You have heard me say a million times before that is the responsibility of everyone here at Aequor Funding Corp to make sure we are constantly on top of what is occurring within our economy. In addition, we need to ensure that we are sharing this information with our clients and our friends. Today, the Federal Reserve Board had an important meeting that led to some very important conclusions. The economic policies of the United States begin with this very important Board and therefore it is crucial that we not only follow their findings but also disseminate this information to all of you.

The results of the today’s meeting were both mixed with positive and negative news. While they stated that the financial markets have improved and that household spending is starting to stabilize, they also stated that the markets are still somewhat constrained due to slow income growth, ongoing job losses, tight credit and lower housing wealth. They do feel however that the actions taken over the last year or so will contribute to a gradual return to economic growth.

You have heard us state in past newsletters that interest rates will not remain low forever. In order to curb future inflation which is an inevitable fate of this country, rates will have to increase.

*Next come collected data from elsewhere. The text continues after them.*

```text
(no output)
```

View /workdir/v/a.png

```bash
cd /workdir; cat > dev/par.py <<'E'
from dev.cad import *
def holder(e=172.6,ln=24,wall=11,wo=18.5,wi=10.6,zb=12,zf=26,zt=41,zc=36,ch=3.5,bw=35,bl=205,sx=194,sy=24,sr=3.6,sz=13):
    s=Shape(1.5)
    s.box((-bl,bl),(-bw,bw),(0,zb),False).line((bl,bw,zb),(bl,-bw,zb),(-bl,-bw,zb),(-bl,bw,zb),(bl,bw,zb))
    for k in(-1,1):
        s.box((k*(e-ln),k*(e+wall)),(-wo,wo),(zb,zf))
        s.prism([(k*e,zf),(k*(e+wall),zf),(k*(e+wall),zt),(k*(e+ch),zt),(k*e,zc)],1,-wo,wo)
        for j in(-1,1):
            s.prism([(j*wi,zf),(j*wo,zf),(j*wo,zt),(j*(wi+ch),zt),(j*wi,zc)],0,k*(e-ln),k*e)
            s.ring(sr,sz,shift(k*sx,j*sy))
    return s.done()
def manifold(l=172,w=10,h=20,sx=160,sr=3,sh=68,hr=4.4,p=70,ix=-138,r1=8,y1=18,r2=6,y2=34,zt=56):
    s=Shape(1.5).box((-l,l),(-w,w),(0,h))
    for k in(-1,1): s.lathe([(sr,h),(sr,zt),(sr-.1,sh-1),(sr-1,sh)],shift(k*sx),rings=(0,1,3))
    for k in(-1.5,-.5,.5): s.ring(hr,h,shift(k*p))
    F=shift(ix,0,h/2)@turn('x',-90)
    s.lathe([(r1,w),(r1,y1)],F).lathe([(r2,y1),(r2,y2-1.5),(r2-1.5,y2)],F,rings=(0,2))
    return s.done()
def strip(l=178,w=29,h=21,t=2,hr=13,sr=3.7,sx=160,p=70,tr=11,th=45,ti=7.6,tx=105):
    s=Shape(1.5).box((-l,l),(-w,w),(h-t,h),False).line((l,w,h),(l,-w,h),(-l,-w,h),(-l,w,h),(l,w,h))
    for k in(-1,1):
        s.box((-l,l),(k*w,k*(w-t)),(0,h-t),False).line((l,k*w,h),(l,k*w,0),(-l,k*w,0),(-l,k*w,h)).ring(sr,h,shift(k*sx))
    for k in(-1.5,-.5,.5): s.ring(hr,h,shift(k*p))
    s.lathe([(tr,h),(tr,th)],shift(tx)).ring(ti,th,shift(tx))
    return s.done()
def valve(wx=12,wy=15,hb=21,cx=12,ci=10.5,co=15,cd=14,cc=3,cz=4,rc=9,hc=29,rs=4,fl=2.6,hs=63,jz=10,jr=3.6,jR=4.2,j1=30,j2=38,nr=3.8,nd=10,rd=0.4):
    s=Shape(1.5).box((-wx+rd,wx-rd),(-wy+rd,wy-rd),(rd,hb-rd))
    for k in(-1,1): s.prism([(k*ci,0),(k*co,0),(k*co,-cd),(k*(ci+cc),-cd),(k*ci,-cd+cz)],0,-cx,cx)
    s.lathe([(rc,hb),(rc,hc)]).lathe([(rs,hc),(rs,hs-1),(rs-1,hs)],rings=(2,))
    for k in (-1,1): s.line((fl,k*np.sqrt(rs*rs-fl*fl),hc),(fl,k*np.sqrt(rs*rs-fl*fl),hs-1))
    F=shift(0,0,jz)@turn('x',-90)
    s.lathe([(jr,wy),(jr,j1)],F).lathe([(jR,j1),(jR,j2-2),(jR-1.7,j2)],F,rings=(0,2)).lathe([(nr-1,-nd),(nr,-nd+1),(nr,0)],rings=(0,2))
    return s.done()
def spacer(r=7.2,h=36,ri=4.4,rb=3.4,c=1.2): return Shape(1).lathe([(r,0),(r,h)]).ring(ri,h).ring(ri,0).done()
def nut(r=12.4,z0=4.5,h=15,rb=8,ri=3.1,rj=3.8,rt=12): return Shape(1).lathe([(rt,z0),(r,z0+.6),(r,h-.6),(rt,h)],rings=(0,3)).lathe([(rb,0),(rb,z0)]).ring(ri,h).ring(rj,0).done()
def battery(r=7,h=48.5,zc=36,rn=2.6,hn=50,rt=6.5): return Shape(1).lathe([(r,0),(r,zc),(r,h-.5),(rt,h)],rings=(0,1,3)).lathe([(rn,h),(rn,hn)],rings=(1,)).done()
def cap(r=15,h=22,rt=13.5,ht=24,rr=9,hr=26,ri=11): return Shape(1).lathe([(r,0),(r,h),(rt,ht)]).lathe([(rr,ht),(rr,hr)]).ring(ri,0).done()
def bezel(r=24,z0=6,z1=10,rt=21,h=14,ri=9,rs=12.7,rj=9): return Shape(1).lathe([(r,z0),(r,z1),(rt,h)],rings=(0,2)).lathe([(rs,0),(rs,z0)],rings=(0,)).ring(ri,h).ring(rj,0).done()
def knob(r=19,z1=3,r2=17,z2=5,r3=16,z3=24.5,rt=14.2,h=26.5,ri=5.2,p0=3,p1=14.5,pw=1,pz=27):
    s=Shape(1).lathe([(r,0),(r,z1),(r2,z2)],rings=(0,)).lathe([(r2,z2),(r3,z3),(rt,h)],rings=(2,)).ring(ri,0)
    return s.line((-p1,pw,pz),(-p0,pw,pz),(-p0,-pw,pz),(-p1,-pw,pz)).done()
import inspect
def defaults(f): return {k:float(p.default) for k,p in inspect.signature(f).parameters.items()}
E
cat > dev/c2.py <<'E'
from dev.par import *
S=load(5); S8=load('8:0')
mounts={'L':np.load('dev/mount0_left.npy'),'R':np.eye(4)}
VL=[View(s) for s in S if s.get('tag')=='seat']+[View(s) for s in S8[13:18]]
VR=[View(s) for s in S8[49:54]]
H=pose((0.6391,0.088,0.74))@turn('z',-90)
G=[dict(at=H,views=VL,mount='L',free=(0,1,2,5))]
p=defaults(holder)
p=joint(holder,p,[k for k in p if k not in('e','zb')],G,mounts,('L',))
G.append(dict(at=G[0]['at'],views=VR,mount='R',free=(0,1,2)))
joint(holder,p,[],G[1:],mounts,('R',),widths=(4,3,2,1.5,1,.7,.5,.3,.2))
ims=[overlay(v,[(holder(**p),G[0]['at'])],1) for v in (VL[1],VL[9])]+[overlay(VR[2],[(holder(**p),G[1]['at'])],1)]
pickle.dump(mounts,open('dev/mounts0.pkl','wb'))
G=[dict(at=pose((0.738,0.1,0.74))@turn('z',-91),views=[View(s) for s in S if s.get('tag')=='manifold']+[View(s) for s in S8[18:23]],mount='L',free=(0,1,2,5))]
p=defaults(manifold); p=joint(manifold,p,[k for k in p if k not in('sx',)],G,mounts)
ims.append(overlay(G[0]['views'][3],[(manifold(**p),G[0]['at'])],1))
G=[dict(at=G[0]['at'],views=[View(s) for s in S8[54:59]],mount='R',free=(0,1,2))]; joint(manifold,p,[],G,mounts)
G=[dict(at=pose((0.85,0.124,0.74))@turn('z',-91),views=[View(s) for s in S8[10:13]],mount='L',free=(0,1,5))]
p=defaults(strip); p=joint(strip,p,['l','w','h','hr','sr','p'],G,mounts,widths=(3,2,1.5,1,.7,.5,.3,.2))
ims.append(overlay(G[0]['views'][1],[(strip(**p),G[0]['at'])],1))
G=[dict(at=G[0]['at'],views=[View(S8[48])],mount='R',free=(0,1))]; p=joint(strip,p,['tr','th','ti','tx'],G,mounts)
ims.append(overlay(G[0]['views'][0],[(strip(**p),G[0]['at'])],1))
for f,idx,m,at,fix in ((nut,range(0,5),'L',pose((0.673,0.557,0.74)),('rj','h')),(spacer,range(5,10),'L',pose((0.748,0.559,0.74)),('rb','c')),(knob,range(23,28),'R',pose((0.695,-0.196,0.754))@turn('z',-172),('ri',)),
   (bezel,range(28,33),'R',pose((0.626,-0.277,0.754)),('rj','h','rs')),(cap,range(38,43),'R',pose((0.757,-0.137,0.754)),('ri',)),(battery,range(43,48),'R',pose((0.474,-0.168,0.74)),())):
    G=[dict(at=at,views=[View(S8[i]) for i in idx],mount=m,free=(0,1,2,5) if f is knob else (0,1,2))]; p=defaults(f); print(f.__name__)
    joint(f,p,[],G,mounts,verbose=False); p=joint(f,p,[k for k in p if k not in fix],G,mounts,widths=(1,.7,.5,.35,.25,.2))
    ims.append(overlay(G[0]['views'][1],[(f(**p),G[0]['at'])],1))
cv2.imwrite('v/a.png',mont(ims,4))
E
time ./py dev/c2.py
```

The good news is that the Fed realizes and confirmed today that we are still at a point where maintaining low interest rates are necessary for economic healing. They followed by saying that they will employ all available tools to promote economic recovery and to preserve price stability. They will maintain the target range for the federal funds rate at 0-.25% and that economic conditions will likely warrant exceptionally low levels of the federal funds rate for an extended period of time. The good news from the Fed did not end here. They also stated that they will purchase a total up to $1.25 trillion of mortgage-backed securities and $200 billion of agency debt by the end of the year. They are also in the process of buying $300 billion of Treasury securities. These actions are very important to help promote credit liquidity. It is because of these actions that we can’t reiterate enough to our clients that now is the time to purchase a home or refinance the one you are in. As taxpayers, we should take advantage of the one positive that came out of this financial crisis and now is the time.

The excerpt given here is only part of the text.